Ma é possibile che un vigneto sommerso nell’acqua per mesi, possa vegetare e produrre il frutto? Ebbene si! Ragionevolmente non se ne capiscono le ragioni, eppure questo straordinario fenomeno accade soltanto nei vigneti vegetanti nei pressi del lago Gurrida, il quale, nel periodo invernale esonda e causa l’allagamento delle zone circostanti, compresi i circa 25 ettari di vigneti, un tempo fiori all’occhiello dell’agricoltura locale. Guardando questi vigneti immerse quasi completamente nelle acque, si potrebbe pensare a qualcosa di suggestivo e irreale, tuttavia, è anche un buon motivo per riflettere sulla genialità della natura che ha voluto esprimere questo patrimonio, da salvaguardare per la grande capacità di questa vite di adattarsi. Per tali caratteristiche, questo vitigno costituisce un’autentica unicità e conferma che la Madre Natura non si tira mai indietro di fronte ad una sfida, è talmente imprevedibile e capace di adattarsi a situazioni cosi estreme che spesso nessuno riesce ad immaginare di cosa essa sia capace.

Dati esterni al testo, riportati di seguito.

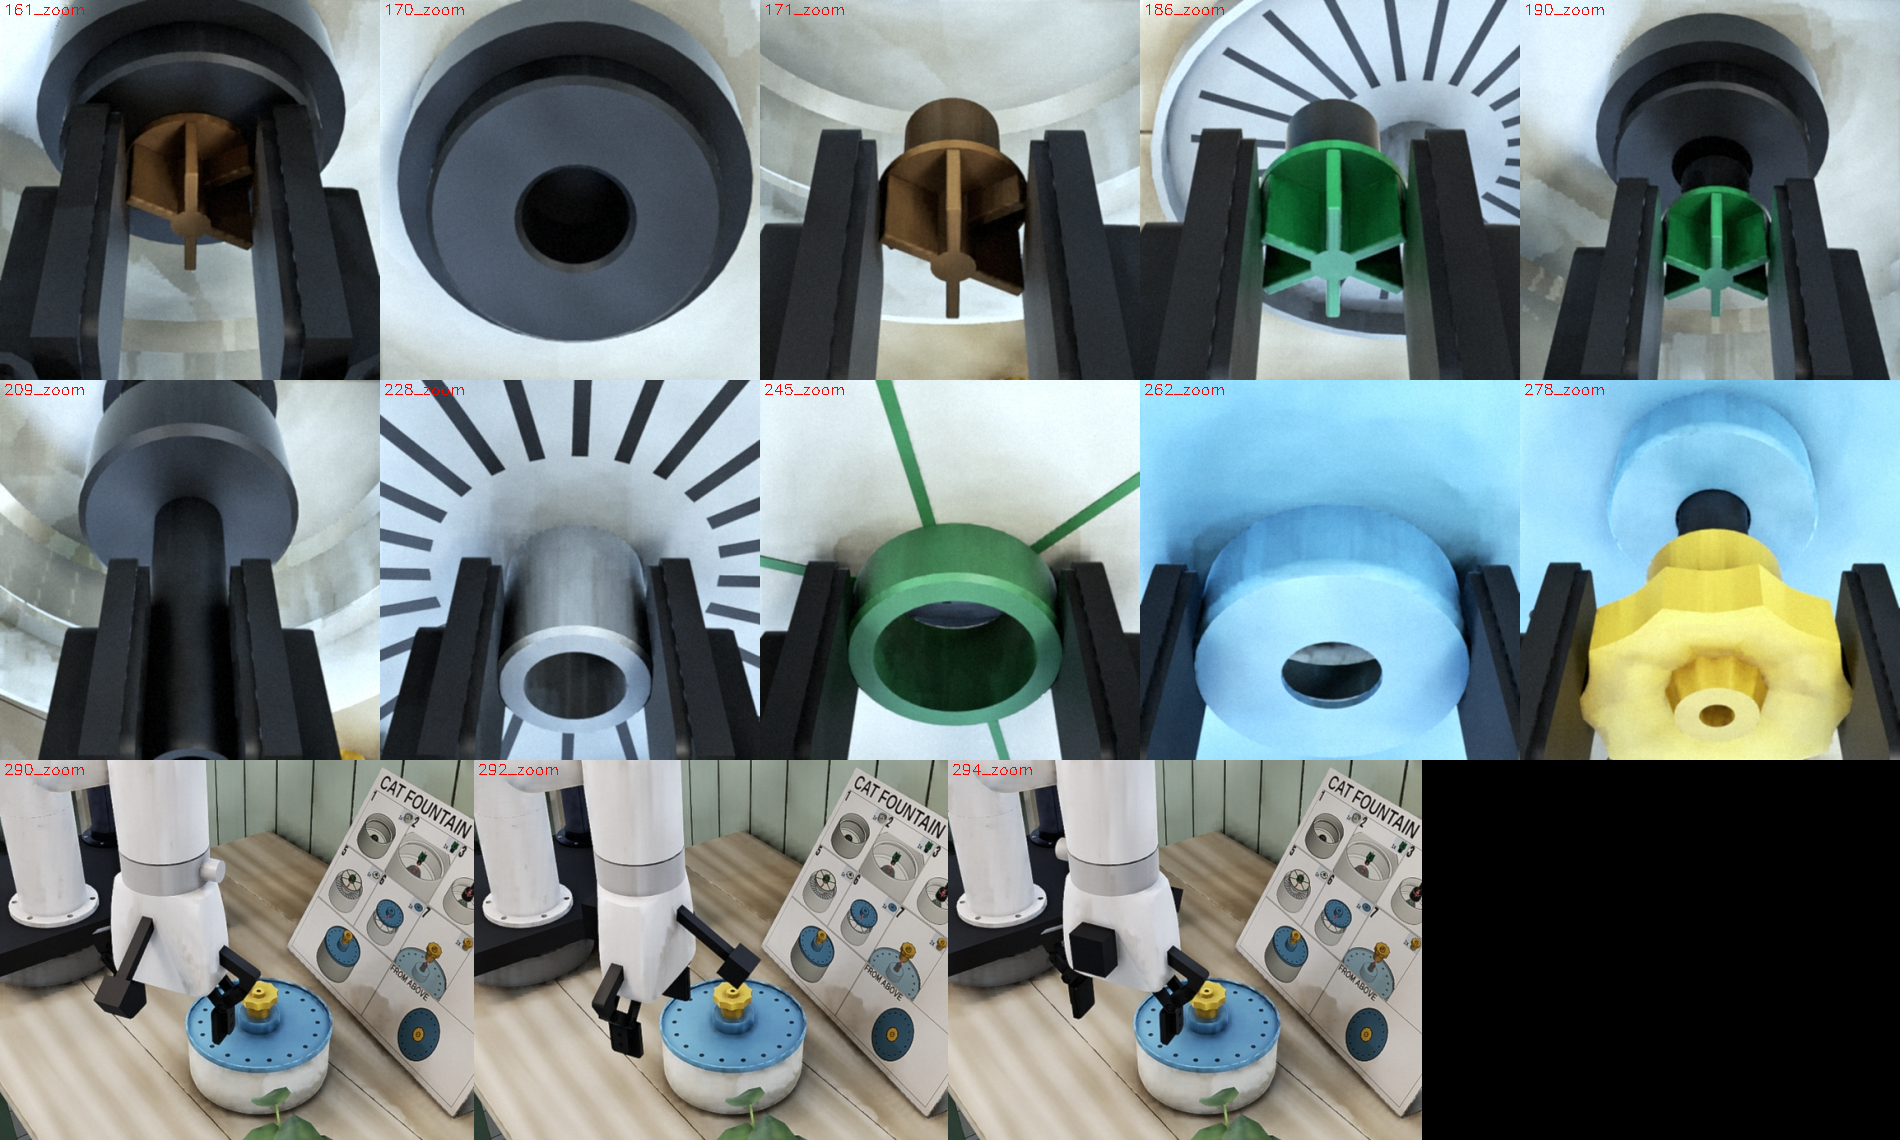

Oggi purtroppo, questi vigneti hanno poca evidenza produttiva, tuttavia, i tempi in cui la produzione vinicola era in auge, sono testimoniati dalla storica e capiente cantina esistente all’interno dell’Azienda Gurrida. Si tratta di una sorta di museo del vino, dove potere ammirare i palmenti in muratura, le macchine e l’attrezzatura enologica e le grandi botti in legno di castagno dell’Etna dove veniva conservato il vino. Agli inizi del secolo scorso il vino, attraverso una locomotiva privata dell’Azienda e collegata con una piccola stazione della Ferrovia Circumetnea realizzata appositivamente nei pressi della proprietà, trasportava il vino nei porti di Catania e di Riposto, per poi proseguire verso i mercati italiani ed esteri. Sembra che nel corso della seconda guerra mondiale, questa cantina è stata il rifugio di alcuni soldati tedeschi, i quali, a colpi di pistola bucavano le grandi botti per prelevare il vino da bere e quando furono costretti a scappare incalzati dagli alleati, sversarono oltre 3 mila ettolitri di vino per terra. Le botti furono riparate ma conservano ancora gli sfregi causati dalla stupidità dei tedeschi in fuga, insomma, un museo del vino ma anche della memoria che ci riporta indietro nel tempo a ricordarci piccole e grandi storie di questo territorio e l’antica e importante produzione del vino della prestigiosa Azienda Gurrida.
In questo preciso momento storico, mi sembra doveroso riportare in questo scritto, che con grande tenacia i giovani proprietari dell’Azienda Agricola Gurrida, stanno tentando di risollevarsi e riemergere da un lungo periodo di precarietà organizzativa. Infatti, attraverso una volenterosa forma di gestione ecosostenibile con al centro la rivalutazione e la conservazione dei beni ambientali, stanno attivando alcune lodevoli iniziative di risanamento del degrado esistente, integrate con la valorizzazione delle produzioni enogastronomici del territorio, il cui prodotto di punta è il vino in quanto favorito dalle caratteristiche del terreno sopra raccontate, dunque, non solo ombre ma finalmente anche luci nascenti.